A week later Judy looked back to that day and wondered if what had happened had been a judgment on her for thinking life had got a bit dull. For Pat’s birthday had come and that evening Sid had brought May Binnie in and announced, curtly and defiantly, and yet with such a pitiful, beaten look on his face, that they had been married that day in Charlottetown.
“We thought we’d surprise you,” said May, glancing archly about her out of bold, brilliant eyes. “Birthday surprise for you, Pat.”
CHAPTER 36
Pat sat up all that night, looking out over the quiet, unchanged fields of the farm, trying to look this hideous fact in the face. She was in the Poet’s room and she had locked the door. She would not even have Rae with her.
She could not yet believe that this had happened. At first one cannot believe in a monstrous thing. Can one ever believe it? It was a dream…a nightmare. She would waken presently. She must…or go mad.

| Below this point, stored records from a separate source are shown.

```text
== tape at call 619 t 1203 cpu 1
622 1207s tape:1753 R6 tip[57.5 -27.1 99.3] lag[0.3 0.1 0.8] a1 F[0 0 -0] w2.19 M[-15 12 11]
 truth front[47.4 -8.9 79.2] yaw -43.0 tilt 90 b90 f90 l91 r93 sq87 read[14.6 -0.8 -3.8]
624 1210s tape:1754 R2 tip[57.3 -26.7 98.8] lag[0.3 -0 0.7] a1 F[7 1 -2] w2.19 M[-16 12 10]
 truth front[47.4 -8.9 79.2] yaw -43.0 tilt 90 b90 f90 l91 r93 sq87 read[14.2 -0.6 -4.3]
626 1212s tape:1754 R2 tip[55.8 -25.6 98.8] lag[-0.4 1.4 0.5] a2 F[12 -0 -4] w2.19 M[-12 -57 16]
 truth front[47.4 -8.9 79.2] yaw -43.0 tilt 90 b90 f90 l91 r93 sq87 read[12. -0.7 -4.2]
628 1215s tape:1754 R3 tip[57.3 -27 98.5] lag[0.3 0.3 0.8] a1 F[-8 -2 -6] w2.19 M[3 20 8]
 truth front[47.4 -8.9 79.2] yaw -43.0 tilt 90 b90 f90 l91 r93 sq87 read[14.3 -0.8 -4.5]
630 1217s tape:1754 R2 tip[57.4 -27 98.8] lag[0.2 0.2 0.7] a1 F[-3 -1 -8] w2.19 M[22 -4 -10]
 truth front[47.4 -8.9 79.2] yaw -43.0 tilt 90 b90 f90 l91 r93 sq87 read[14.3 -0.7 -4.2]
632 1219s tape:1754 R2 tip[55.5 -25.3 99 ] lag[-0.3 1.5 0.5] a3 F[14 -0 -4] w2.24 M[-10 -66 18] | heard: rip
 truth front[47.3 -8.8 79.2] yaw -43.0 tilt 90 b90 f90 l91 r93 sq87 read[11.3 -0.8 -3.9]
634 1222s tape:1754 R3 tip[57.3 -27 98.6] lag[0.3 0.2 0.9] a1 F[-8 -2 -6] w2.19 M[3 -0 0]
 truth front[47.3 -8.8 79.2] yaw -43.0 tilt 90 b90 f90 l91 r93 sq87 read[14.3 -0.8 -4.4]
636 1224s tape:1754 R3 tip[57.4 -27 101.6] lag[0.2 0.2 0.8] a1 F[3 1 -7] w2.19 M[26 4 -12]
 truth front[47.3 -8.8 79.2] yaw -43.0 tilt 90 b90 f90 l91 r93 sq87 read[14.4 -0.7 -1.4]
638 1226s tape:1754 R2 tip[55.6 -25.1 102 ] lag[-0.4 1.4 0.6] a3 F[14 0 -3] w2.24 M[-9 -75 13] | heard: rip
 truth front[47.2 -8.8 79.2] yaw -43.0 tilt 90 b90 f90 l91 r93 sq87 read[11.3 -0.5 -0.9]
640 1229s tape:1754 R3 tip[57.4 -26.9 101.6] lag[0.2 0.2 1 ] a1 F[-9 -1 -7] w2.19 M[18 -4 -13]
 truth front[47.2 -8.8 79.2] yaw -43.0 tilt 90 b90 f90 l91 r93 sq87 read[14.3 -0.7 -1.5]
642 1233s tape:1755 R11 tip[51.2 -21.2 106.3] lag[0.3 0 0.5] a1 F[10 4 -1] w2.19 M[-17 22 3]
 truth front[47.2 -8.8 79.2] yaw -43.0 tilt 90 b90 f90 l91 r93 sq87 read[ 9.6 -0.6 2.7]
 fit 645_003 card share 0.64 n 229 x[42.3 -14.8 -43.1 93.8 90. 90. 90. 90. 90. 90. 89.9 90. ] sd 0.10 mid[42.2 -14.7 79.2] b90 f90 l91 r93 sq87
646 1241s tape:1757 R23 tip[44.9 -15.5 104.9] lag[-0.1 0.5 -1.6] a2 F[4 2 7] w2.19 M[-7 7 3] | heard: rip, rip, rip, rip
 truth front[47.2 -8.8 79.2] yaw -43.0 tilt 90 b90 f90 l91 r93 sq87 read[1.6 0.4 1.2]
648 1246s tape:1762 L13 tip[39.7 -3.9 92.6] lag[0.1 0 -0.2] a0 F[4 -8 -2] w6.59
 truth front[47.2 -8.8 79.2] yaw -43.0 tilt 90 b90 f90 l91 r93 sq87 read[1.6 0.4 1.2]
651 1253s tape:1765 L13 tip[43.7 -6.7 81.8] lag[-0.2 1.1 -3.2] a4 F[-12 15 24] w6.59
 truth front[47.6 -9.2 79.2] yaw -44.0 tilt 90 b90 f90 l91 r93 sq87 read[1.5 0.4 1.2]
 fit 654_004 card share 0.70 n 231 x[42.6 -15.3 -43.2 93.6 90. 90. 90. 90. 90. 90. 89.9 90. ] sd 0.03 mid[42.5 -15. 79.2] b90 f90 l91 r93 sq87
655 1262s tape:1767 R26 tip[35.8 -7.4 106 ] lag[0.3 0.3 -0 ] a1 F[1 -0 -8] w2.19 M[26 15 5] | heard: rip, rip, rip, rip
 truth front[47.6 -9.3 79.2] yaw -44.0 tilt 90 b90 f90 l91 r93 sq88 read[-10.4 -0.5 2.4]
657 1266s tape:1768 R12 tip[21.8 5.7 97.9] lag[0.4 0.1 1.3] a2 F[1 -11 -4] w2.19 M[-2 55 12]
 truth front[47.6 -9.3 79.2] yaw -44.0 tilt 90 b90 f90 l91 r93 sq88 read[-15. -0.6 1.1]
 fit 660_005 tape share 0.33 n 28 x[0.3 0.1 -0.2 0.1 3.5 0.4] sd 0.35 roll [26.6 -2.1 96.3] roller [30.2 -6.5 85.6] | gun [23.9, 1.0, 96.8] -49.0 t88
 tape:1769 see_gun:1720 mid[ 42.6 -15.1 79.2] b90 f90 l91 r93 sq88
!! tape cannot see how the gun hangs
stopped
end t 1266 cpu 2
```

She had been so happy that evening at twilight…so unusually, inexplicably happy, as if the gods were going to give her some wonderful gift…and now she would never be happy again. Pat was still young enough to think that when a thing like this happened you could never be happy again. Everything…everything…had changed in the twinkling of an eye. Sid was lost to her forever. The very fields she had loved now looked strange and hostile as she gazed on them. “Our inheritance is turned to strangers and our house to aliens.” She had read that verse in her Bible chapter two nights ago and shivered over the picture of desolation it presented. And now it had come true in her own life…her life that a few hours ago had seemed so full and beautiful and was now so ugly and empty.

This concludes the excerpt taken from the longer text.